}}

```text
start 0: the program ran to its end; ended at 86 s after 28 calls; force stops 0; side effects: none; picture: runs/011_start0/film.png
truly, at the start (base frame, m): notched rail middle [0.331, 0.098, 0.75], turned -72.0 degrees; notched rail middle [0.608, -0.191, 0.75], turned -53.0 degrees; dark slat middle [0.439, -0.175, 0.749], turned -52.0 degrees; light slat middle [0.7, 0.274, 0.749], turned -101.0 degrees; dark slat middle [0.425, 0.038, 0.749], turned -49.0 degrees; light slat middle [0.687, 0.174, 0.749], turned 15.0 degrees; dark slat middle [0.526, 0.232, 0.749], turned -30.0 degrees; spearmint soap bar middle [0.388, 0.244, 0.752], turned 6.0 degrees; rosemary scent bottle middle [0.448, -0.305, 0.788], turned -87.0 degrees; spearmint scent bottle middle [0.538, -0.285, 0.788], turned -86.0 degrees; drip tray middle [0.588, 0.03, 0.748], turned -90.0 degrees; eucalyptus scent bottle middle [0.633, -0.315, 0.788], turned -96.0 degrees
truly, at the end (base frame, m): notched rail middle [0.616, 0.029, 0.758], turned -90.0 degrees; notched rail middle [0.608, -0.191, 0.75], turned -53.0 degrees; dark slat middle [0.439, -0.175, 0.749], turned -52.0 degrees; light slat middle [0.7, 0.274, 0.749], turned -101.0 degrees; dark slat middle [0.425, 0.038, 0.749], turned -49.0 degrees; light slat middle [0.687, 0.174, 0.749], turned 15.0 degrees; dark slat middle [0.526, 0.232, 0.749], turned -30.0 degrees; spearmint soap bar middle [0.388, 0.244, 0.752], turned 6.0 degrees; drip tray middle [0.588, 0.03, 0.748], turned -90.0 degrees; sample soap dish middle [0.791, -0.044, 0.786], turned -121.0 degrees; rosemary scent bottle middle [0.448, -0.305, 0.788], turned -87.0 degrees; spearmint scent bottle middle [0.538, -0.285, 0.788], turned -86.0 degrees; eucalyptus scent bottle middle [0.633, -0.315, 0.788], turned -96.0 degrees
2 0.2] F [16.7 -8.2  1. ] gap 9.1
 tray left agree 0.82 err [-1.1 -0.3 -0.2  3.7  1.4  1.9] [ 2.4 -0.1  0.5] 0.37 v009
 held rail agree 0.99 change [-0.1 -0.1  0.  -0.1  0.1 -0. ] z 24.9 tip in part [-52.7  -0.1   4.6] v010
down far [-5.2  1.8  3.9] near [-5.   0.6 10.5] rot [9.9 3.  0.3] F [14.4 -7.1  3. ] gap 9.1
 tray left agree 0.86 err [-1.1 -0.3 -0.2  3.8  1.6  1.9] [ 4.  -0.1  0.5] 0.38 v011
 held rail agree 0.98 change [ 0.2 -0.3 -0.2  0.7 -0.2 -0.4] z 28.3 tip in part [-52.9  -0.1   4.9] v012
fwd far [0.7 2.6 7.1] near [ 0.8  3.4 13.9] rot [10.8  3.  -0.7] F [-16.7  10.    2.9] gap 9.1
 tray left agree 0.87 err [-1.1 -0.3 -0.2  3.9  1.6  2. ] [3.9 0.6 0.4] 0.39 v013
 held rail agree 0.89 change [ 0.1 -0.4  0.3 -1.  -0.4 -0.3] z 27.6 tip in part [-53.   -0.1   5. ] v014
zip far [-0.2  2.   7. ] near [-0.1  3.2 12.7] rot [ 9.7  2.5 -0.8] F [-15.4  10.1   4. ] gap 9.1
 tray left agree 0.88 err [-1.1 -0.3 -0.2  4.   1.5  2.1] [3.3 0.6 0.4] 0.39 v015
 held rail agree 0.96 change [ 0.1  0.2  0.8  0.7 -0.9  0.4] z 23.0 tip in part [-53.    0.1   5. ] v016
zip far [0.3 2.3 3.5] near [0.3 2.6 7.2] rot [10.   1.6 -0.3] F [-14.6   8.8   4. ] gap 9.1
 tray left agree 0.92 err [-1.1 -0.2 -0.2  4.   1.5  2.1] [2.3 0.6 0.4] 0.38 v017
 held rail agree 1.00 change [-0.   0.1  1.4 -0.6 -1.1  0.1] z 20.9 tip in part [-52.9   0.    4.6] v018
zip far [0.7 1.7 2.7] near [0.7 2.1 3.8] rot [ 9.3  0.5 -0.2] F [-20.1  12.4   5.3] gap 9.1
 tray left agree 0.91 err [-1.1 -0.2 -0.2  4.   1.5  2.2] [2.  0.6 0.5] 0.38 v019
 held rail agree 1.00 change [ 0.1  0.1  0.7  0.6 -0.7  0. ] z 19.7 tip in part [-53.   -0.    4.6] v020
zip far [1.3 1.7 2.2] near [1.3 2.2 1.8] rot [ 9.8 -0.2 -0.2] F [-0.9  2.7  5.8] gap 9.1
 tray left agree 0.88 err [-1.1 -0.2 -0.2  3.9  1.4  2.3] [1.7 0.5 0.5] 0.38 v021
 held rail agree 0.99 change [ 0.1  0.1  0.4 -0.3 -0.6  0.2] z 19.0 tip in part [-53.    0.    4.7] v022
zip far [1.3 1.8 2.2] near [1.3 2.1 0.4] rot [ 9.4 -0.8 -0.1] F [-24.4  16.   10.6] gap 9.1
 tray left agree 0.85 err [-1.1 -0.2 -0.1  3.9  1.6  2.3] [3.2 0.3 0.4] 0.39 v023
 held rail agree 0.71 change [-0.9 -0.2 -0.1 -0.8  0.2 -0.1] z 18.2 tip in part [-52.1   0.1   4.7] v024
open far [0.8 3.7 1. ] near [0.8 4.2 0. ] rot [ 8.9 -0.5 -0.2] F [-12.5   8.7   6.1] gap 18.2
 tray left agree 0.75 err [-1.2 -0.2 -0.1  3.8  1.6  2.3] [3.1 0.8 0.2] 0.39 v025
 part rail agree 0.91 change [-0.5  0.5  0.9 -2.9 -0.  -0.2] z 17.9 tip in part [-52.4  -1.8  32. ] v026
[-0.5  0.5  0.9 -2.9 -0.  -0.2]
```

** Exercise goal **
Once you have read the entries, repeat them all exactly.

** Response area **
}}

```text
start 0: the program ran to its end; ended at 86 s after 28 calls; force stops 0; side effects: none; picture: runs/011_start0/film.png
truly, at the start (base frame, m): notched rail middle [0.331, 0.098, 0.75], turned -72.0 degrees; notched rail middle [0.608, -0.191, 0.75], turned -53.0 degrees; dark slat middle [0.439, -0.175, 0.749], turned -52.0 degrees; light slat middle [0.7, 0.274, 0.749], turned -101.0 degrees; dark slat middle [0.425, 0.038, 0.749], turned -49.0 degrees; light slat middle [0.687, 0.174, 0.749], turned 15.0 degrees; dark slat middle [0.526, 0.232, 0.749], turned -30.0 degrees; spearmint soap bar middle [0.388, 0.244, 0.752], turned 6.0 degrees; rosemary scent bottle middle [0.448, -0.305, 0.788], turned -87.0 degrees; spearmint scent bottle middle [0.538, -0.285, 0.788], turned -86.0 degrees; drip tray middle [0.588, 0.03, 0.748], turned -90.0 degrees; eucalyptus scent bottle middle [0.633, -0.315, 0.788], turned -96.0 degrees
truly, at the end (base frame, m): notched rail middle [0.616, 0.029, 0.758], turned -90.0 degrees; notched rail middle [0.608, -0.191, 0.75], turned -53.0 degrees; dark slat middle [0.439, -0.175, 0.749], turned -52.0 degrees; light slat middle [0.7, 0.274, 0.749], turned -101.0 degrees; dark slat middle [0.425, 0.038, 0.749], turned -49.0 degrees; light slat middle [0.687, 0.174, 0.749], turned 15.0 degrees; dark slat middle [0.526, 0.232, 0.749], turned -30.0 degrees; spearmint soap bar middle [0.388, 0.244, 0.752], turned 6.0 degrees; drip tray middle [0.588, 0.03, 0.748], turned -90.0 degrees; sample soap dish middle [0.791, -0.044, 0.786], turned -121.0 degrees; rosemary scent bottle middle [0.448, -0.305, 0.788], turned -87.0 degrees; spearmint scent bottle middle [0.538, -0.285, 0.788], turned -86.0 degrees; eucalyptus scent bottle middle [0.633, -0.315, 0.788], turned -96.0 degrees
2 0.2] F [16.7 -8.2  1. ] gap 9.1
 tray left agree 0.82 err [-1.1 -0.3 -0.2  3.7  1.4  1.9] [ 2.4 -0.1  0.5] 0.37 v009
 held rail agree 0.99 change [-0.1 -0.1  0.  -0.1  0.1 -0. ] z 24.9 tip in part [-52.7  -0.1   4.6] v010
down far [-5.2  1.8  3.9] near [-5.   0.6 10.5] rot [9.9 3.  0.3] F [14.4 -7.1  3. ] gap 9.1
 tray left agree 0.86 err [-1.1 -0.3 -0.2  3.8  1.6  1.9] [ 4.  -0.1  0.5] 0.38 v011
 held rail agree 0.98 change [ 0.2 -0.3 -0.2  0.7 -0.2 -0.4] z 28.3 tip in part [-52.9  -0.1   4.9] v012
fwd far [0.7 2.6 7.1] near [ 0.8  3.4 13.9] rot [10.8  3.  -0.7] F [-16.7  10.    2.9] gap 9.1
 tray left agree 0.87 err [-1.1 -0.3 -0.2  3.9  1.6  2. ] [3.9 0.6 0.4] 0.39 v013
 held rail agree 0.89 change [ 0.1 -0.4  0.3 -1.  -0.4 -0.3] z 27.6 tip in part [-53.   -0.1   5. ] v014
zip far [-0.2  2.   7. ] near [-0.1  3.2 12.7] rot [ 9.7  2.5 -0.8] F [-15.4  10.1   4. ] gap 9.1
 tray left agree 0.88 err [-1.1 -0.3 -0.2  4.   1.5  2.1] [3.3 0.6 0.4] 0.39 v015
 held rail agree 0.96 change [ 0.1  0.2  0.8  0.7 -0.9  0.4] z 23.0 tip in part [-53.    0.1   5. ] v016
zip far [0.3 2.3 3.5] near [0.3 2.6 7.2] rot [10.   1.6 -0.3] F [-14.6   8.8   4. ] gap 9.1
 tray left agree 0.92 err [-1.1 -0.2 -0.2  4.   1.5  2.1] [2.3 0.6 0.4] 0.38 v017
 held rail agree 1.00 change [-0.   0.1  1.4 -0.6 -1.1  0.1] z 20.9 tip in part [-52.9   0.    4.6] v018
zip far [0.7 1.7 2.7] near [0.7 2.1 3.8] rot [ 9.3  0.5 -0.2] F [-20.1  12.4   5.3] gap 9.1
 tray left agree 0.91 err [-1.1 -0.2 -0.2  4.   1.5  2.2] [2.  0.6 0.5] 0.38 v019
 held rail agree 1.00 change [ 0.1  0.1  0.7  0.6 -0.7  0. ] z 19.7 tip in part [-53.   -0.    4.6] v020
zip far [1.3 1.7 2.2] near [1.3 2.2 1.8] rot [ 9.8 -0.2 -0.2] F [-0.9  2.7  5.8] gap 9.1
 tray left agree 0.88 err [-1.1 -0.2 -0.2  3.9  1.4  2.3] [1.7 0.5 0.5] 0.38 v021
 held rail agree 0.99 change [ 0.1  0.1  0.4 -0.3 -0.6  0.2] z 19.0 tip in part [-53.    0.    4.7] v022
zip far [1.3 1.8 2.2] near [1.3 2.1 0.4] rot [ 9.4 -0.8 -0.1] F [-24.4  16.   10.6] gap 9.1
 tray left agree 0.85 err [-1.1 -0.2 -0.1  3.9  1.6  2.3] [3.2 0.3 0.4] 0.39 v023
 held rail agree 0.71 change [-0.9 -0.2 -0.1 -0.8  0.2 -0.1] z 18.2 tip in part [-52.1   0.1   4.7] v024
open far [0.8 3.7 1. ] near [0.8 4.2 0. ] rot [ 8.9 -0.5 -0.2] F [-12.5   8.7   6.1] gap 18.2
 tray left agree 0.75 err [-1.2 -0.2 -0.1  3.8  1.6  2.3] [3.1 0.8 0.2] 0.39 v025
 part rail agree 0.91 change [-0.5  0.5  0.9 -2.9 -0.  -0.2] z 17.9 tip in part [-52.4  -1.8  32. ] v026
[-0.5  0.5  0.9 -2.9 -0.  -0.2]
```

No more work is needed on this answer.